5.5

Wayward Pines: “Do Not Discuss Your Life Before”

(Episode 1.02)

TV Reviews
Wayward Pines: “Do Not Discuss Your Life Before”

This is a review. Thus, it is likely to contain spoilers. If you haven’t, as yet, found yourself at liberty to view this episode then consider yourself apprised of the potential jeopardy and proceed at your peril.

While I am aware that the show is based on a series of books by Blake Crouch, I have not read them and do not intend to until this show has ended. I will be reviewing the show solely on its own merits, not as an adaptation.

It is one thing, as an audience, to be in the dark about where a show is heading. The experience can be enthralling or annoying, and sometimes both simultaneously. It is a different thing entirely when you get the sense that the people making the show don’t know where the show is heading or, worse yet, know where to go but don’t know how to get there.

Given that its season only consists of 10 episodes, Wayward Pines seems to most likely fall into the latter category.

The second episode loses much of the energy and forward momentum that the pilot generated. If anything, it feels like a re-tread of the same ground, except with none of the fun riffs on other shows and, by definition, considerably fewer surprises.

The primary problem, I think, is that both the creative team and the characters seem completely ignorant of what kind of show they’re putting on. Tonally, the creative team seems content this week to play it mostly as straight drama. Stylistically, there is little to separate the show from any number of by-the-numbers prime time dramas. Having largely interchangeable episodes is the sort of thing I expect of the CSI and NCIS franchises, but it is bewildering for a show with a short season and a blank slate of a universe to play in. Last week’s episode ended by revealing that Agent Burke is trapped in some sort of cultivated sandbox without giving the audience any idea of who was behind it. Rather than dig deeper, episode two just showed us the sandbox again.

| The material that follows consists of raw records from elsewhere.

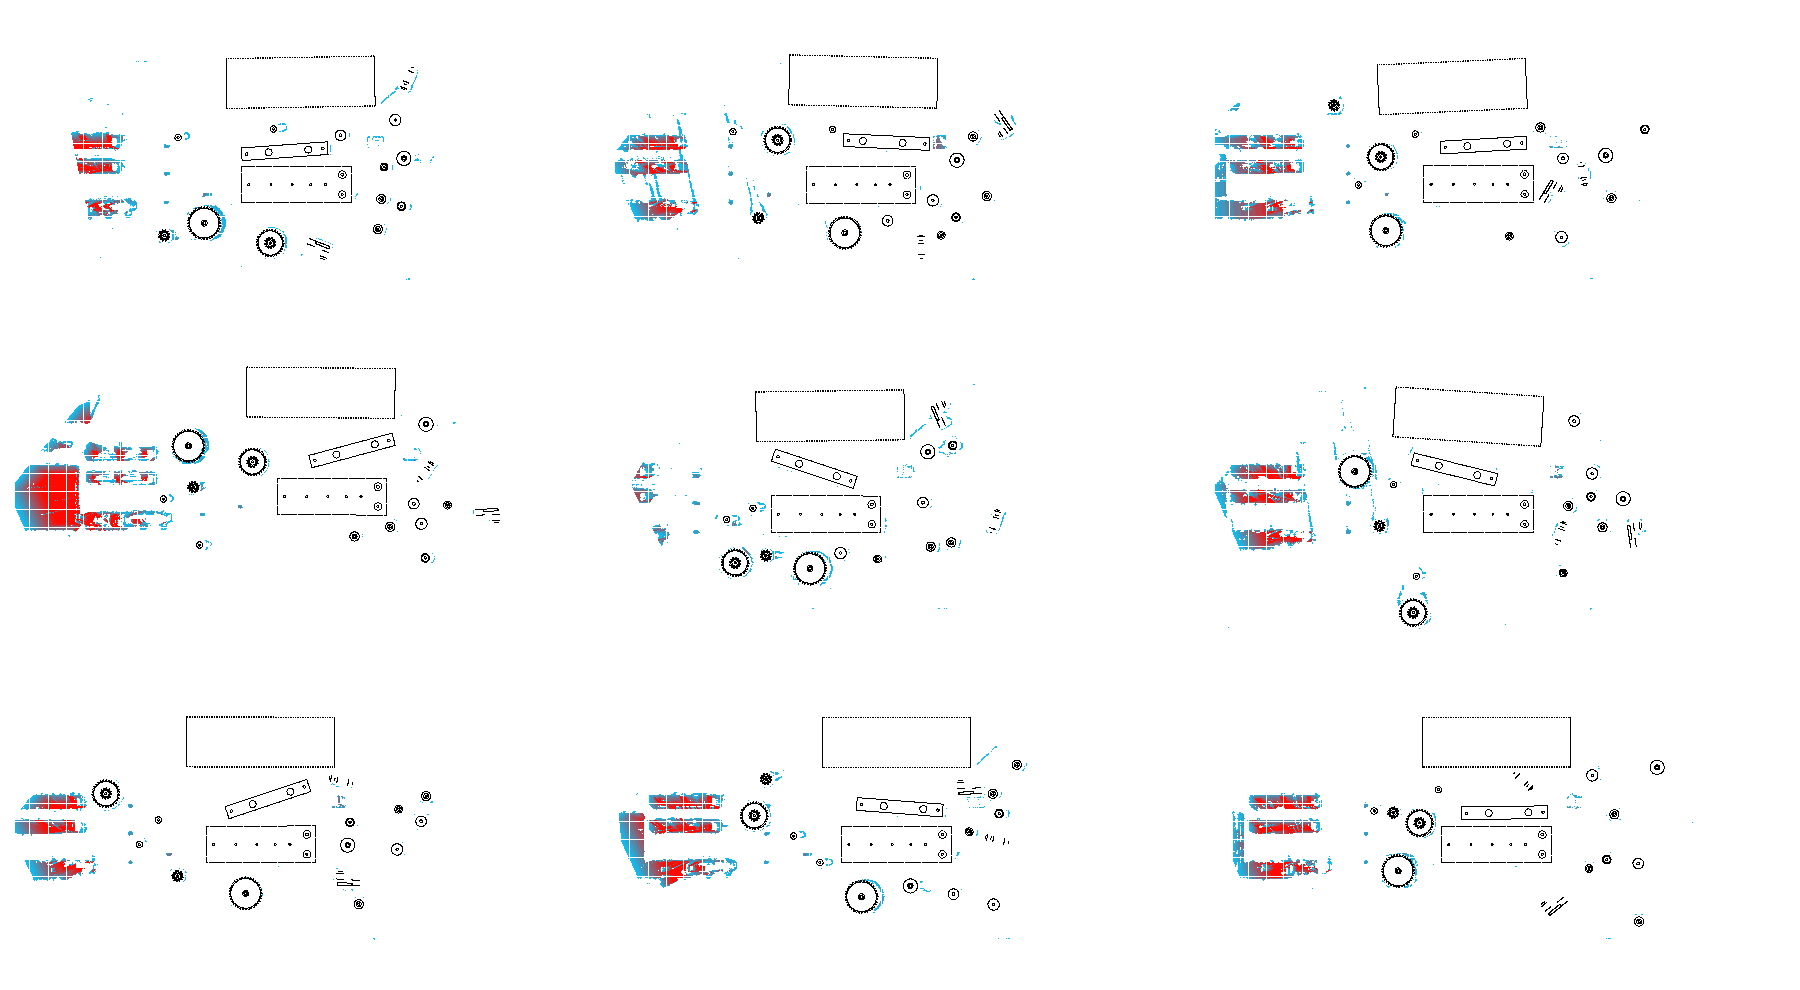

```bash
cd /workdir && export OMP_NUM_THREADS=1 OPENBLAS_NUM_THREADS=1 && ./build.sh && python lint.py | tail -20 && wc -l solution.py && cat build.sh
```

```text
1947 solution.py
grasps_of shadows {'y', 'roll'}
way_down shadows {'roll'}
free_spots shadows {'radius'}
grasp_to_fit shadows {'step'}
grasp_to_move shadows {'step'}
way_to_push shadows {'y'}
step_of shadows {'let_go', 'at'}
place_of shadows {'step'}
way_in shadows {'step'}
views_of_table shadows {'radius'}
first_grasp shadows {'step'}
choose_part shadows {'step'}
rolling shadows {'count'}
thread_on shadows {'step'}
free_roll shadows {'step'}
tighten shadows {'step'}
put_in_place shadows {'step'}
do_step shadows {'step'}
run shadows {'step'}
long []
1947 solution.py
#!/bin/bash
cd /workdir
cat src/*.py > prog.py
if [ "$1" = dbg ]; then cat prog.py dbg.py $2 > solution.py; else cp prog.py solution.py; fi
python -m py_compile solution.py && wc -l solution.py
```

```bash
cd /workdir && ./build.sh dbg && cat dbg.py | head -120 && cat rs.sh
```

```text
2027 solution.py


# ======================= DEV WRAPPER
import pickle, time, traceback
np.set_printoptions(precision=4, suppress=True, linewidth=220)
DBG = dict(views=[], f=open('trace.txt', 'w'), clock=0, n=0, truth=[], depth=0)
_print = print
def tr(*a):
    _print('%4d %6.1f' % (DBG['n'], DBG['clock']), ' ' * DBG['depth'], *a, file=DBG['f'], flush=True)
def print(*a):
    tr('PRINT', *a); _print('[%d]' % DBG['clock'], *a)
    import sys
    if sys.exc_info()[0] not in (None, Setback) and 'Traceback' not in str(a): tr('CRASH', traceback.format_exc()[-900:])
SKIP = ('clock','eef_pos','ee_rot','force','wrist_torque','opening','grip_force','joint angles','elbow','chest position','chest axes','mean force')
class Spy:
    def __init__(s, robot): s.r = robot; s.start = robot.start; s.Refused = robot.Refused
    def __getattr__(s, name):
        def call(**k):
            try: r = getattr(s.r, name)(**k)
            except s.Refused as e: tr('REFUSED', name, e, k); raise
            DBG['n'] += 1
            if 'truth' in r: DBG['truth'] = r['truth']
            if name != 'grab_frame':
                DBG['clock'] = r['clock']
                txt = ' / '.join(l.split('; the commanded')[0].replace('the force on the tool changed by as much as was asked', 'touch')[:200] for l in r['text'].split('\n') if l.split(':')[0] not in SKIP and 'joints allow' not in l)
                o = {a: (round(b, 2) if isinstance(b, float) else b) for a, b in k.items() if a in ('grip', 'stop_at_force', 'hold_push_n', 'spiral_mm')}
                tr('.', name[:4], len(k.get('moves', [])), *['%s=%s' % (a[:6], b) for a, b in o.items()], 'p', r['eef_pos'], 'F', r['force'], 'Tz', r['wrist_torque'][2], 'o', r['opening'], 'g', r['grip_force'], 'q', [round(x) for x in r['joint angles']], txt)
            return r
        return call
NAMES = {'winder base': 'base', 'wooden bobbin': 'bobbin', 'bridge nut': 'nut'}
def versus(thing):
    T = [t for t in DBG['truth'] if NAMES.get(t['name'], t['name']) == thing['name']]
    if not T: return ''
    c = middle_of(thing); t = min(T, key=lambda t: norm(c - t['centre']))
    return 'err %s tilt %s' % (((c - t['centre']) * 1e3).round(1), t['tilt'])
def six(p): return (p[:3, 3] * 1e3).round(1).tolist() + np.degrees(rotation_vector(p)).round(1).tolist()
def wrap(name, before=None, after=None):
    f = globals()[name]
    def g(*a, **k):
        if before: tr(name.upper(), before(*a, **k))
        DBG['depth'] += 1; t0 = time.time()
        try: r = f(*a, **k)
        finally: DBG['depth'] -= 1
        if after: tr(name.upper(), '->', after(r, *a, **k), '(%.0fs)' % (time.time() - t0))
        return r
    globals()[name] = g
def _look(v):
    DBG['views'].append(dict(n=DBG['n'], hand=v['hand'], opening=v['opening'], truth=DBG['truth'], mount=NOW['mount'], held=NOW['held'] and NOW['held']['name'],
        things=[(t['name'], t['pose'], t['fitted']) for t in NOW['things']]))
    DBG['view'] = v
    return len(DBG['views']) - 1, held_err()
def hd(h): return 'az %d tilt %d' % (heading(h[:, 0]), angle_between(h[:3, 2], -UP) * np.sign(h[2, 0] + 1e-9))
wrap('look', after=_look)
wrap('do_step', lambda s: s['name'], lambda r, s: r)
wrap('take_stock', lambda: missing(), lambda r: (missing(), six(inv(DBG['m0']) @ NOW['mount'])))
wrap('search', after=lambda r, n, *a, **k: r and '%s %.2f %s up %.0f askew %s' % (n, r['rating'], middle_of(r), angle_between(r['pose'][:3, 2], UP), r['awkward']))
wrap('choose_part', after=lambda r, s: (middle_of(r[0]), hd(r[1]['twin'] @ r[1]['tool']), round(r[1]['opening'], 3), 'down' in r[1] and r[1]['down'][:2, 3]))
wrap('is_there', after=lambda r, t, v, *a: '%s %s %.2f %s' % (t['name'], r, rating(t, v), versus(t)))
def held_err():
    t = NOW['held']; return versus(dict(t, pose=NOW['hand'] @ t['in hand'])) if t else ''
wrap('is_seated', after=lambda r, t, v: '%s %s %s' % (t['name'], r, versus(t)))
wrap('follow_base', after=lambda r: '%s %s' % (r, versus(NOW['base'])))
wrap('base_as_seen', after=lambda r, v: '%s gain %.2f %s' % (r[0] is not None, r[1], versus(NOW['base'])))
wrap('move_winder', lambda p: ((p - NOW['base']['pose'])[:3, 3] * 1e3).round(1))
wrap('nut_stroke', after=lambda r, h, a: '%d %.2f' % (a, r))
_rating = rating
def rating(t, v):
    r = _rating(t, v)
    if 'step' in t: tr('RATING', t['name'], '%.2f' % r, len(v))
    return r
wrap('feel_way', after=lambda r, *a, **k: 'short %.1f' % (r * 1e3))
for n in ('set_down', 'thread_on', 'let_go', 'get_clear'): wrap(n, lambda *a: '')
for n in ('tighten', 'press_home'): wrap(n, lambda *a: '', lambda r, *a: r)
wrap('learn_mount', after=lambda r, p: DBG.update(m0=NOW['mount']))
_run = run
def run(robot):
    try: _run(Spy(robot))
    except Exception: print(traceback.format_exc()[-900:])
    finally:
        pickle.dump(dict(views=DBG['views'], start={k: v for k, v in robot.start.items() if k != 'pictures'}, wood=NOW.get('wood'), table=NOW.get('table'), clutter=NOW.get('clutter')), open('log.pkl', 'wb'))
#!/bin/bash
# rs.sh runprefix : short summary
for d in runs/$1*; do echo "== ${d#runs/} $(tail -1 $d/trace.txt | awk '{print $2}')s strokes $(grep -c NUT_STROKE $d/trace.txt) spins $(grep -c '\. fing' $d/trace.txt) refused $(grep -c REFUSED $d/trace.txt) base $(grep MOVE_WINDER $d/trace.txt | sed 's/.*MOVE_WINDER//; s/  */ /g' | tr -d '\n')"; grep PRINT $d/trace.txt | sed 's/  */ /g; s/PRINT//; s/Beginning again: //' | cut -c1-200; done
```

Burke is failing as a lead character so far. He got a pass on the first episode because it was more about world building and plot development than character building. But going back over the same ground a second time leaves us nothing to do except focus on the characters, and what is there isn’t encouraging. I put the bulk of the blame on the writing. Matt Dillon is emoting his ass off with the minuscule depth he is being given, but it is almost impossible to be convincing as the world’s dumbest Secret Service agent. He just refuses to behave as if he understands anything about his circumstances. Let’s recap: He has proven twice that all roads leading out of town lead back into town. He has discovered a wall encircling that town that could keep a T-Rex out (or in). The woman that he came to find is, for some reason, willfully leading a double life here. There appears to be some kind of temporal disturbance that causes time to pass differently for people in the town. The male agent that he was sent to find was murdered and left to rot in an abandoned house. None of his phone calls appear to reach the outside world. He finds out that all of the inhabitants appear to live by a bizarre and strict list of rules.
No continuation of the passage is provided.